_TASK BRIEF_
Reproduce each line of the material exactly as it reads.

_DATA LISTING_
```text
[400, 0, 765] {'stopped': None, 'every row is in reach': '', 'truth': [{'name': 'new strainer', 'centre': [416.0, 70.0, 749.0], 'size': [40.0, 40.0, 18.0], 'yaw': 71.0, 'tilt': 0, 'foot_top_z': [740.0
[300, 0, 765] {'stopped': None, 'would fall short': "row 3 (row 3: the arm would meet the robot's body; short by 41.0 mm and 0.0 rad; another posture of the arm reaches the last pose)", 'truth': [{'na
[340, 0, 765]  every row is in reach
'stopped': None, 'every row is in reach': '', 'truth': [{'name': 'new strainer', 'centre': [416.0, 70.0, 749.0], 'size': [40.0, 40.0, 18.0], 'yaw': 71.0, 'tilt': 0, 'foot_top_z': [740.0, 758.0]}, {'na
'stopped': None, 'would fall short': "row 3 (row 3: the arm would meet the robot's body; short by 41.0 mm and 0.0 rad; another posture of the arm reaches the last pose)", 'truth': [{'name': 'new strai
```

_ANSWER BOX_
```text
[400, 0, 765] {'stopped': None, 'every row is in reach': '', 'truth': [{'name': 'new strainer', 'centre': [416.0, 70.0, 749.0], 'size': [40.0, 40.0, 18.0], 'yaw': 71.0, 'tilt': 0, 'foot_top_z': [740.0
[300, 0, 765] {'stopped': None, 'would fall short': "row 3 (row 3: the arm would meet the robot's body; short by 41.0 mm and 0.0 rad; another posture of the arm reaches the last pose)", 'truth': [{'na
[340, 0, 765]  every row is in reach
'stopped': None, 'every row is in reach': '', 'truth': [{'name': 'new strainer', 'centre': [416.0, 70.0, 749.0], 'size': [40.0, 40.0, 18.0], 'yaw': 71.0, 'tilt': 0, 'foot_top_z': [740.0, 758.0]}, {'na
'stopped': None, 'would fall short': "row 3 (row 3: the arm would meet the robot's body; short by 41.0 mm and 0.0 rad; another posture of the arm reaches the last pose)", 'truth': [{'name': 'new strai
```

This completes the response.